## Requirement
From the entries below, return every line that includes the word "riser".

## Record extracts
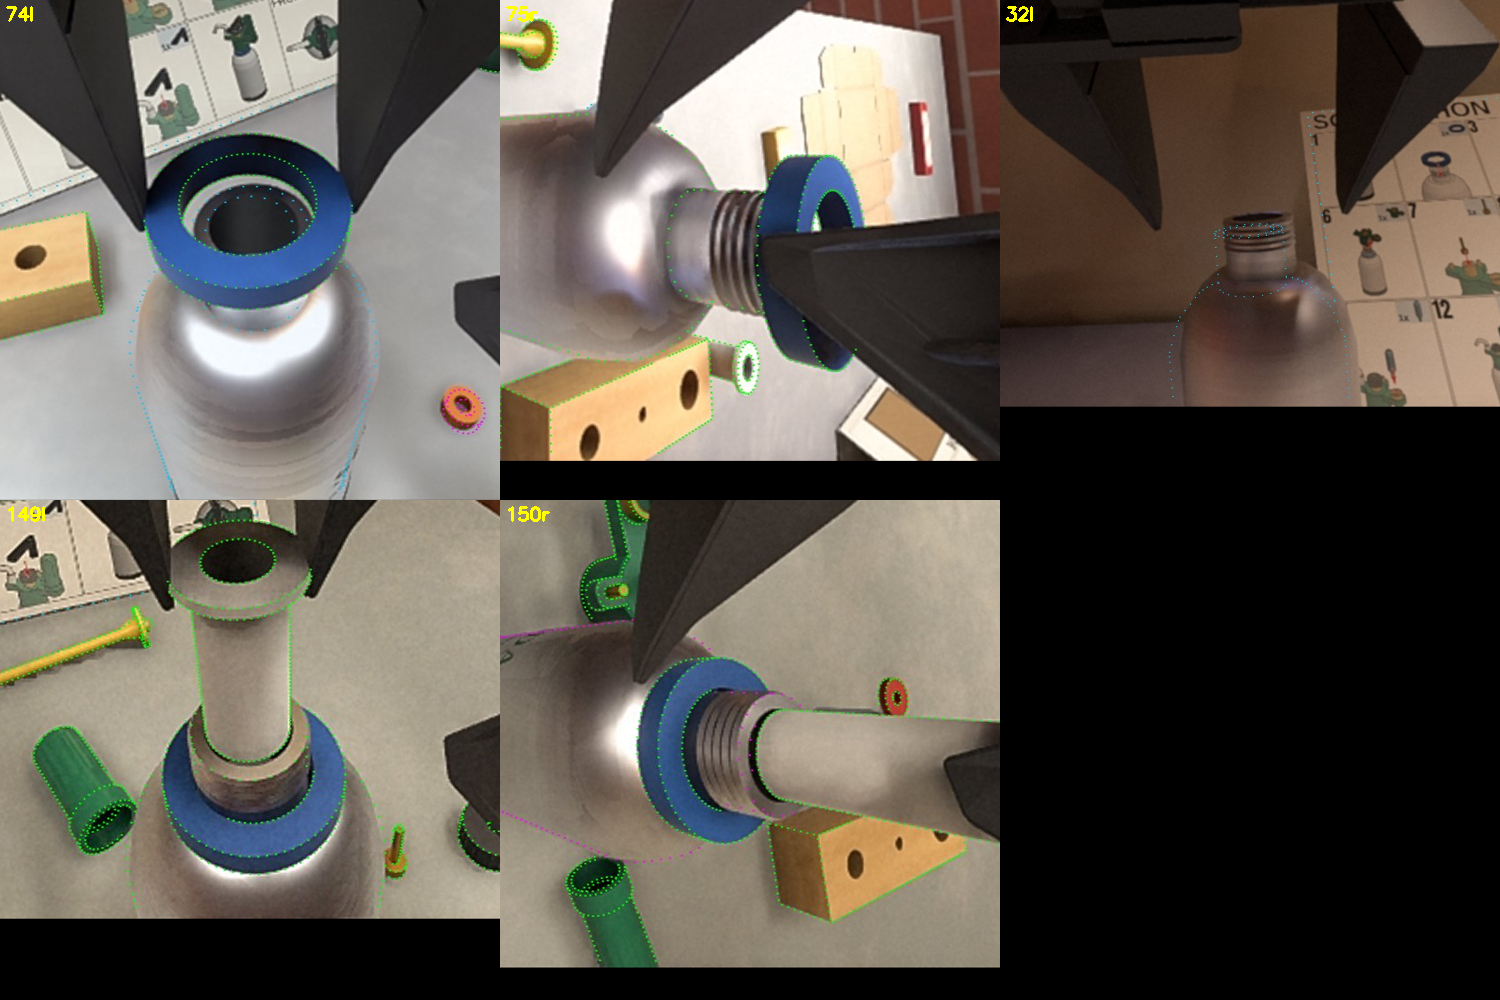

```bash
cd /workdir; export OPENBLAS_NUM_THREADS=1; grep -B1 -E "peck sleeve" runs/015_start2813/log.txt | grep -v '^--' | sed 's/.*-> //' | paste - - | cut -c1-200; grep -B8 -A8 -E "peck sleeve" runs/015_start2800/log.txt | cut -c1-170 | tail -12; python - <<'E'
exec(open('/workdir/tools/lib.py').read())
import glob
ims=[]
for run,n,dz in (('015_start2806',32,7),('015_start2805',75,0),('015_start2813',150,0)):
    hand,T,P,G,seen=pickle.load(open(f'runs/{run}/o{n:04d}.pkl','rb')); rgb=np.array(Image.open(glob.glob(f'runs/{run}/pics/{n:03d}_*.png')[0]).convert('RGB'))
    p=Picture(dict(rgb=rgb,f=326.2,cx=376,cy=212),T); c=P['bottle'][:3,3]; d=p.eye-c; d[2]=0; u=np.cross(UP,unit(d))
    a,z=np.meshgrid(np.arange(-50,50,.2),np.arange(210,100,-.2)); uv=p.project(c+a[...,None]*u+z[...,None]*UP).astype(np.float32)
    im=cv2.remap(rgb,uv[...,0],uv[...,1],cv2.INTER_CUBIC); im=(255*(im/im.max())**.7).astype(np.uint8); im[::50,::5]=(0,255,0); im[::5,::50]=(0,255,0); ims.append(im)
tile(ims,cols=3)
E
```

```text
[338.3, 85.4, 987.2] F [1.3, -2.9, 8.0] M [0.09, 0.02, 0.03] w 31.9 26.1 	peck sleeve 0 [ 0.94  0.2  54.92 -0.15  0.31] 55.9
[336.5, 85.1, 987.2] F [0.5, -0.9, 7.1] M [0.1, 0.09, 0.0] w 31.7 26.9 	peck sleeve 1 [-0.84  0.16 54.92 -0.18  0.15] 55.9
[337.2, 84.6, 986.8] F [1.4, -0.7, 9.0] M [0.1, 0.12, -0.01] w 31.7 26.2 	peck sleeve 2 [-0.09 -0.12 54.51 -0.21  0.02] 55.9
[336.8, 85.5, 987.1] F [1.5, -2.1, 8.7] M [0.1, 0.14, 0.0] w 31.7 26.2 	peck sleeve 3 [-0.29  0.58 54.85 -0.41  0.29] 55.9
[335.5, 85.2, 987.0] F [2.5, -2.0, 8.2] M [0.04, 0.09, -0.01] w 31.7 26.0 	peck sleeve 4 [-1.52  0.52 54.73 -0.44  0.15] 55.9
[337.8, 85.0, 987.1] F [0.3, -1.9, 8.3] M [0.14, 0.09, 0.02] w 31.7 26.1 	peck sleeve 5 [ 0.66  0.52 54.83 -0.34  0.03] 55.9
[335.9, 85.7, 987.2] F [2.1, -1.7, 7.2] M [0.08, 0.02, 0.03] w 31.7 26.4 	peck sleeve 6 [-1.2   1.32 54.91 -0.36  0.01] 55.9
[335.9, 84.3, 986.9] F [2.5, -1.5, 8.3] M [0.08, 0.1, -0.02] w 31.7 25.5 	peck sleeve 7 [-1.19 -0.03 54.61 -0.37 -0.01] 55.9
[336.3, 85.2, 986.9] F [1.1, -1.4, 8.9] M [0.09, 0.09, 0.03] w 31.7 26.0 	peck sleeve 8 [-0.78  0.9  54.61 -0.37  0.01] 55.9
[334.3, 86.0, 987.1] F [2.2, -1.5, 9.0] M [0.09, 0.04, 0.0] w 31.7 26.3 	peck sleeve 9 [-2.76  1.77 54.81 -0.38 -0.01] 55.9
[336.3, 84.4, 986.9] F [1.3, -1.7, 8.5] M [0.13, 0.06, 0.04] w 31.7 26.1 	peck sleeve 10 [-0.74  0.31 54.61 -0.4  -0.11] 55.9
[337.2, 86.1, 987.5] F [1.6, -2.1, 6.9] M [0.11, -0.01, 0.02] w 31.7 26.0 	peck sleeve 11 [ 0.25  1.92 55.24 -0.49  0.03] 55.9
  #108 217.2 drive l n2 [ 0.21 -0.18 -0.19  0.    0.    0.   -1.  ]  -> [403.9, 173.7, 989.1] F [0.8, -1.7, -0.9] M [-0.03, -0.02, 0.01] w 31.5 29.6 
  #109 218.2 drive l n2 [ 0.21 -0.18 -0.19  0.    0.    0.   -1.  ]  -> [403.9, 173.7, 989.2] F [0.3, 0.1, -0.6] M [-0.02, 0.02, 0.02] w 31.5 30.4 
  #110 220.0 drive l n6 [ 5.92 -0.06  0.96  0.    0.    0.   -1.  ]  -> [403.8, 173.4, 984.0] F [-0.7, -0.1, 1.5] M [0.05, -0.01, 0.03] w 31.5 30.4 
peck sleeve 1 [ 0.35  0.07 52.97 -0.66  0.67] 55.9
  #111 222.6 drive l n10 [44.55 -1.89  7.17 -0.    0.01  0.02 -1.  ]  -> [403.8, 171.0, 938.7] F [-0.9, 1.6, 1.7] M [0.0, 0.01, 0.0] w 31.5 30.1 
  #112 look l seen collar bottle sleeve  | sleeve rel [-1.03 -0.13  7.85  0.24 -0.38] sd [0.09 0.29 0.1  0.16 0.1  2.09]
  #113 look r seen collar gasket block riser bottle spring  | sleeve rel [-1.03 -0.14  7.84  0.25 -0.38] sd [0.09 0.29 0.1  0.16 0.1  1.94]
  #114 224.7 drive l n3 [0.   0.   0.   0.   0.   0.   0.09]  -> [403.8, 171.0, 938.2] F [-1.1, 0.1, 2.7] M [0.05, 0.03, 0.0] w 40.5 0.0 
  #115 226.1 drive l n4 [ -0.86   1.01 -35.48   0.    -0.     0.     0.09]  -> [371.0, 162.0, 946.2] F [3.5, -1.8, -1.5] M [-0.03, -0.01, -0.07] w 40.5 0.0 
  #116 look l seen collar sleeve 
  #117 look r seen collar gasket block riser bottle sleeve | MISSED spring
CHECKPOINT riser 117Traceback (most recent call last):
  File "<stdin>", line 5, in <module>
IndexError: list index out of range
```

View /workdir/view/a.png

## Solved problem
  #113 look r seen collar gasket block riser bottle spring  | sleeve rel [-1.03 -0.14  7.84  0.25 -0.38] sd [0.09 0.29 0.1  0.16 0.1  1.94]
  #117 look r seen collar gasket block riser bottle sleeve | MISSED spring
CHECKPOINT riser 117Traceback (most recent call last):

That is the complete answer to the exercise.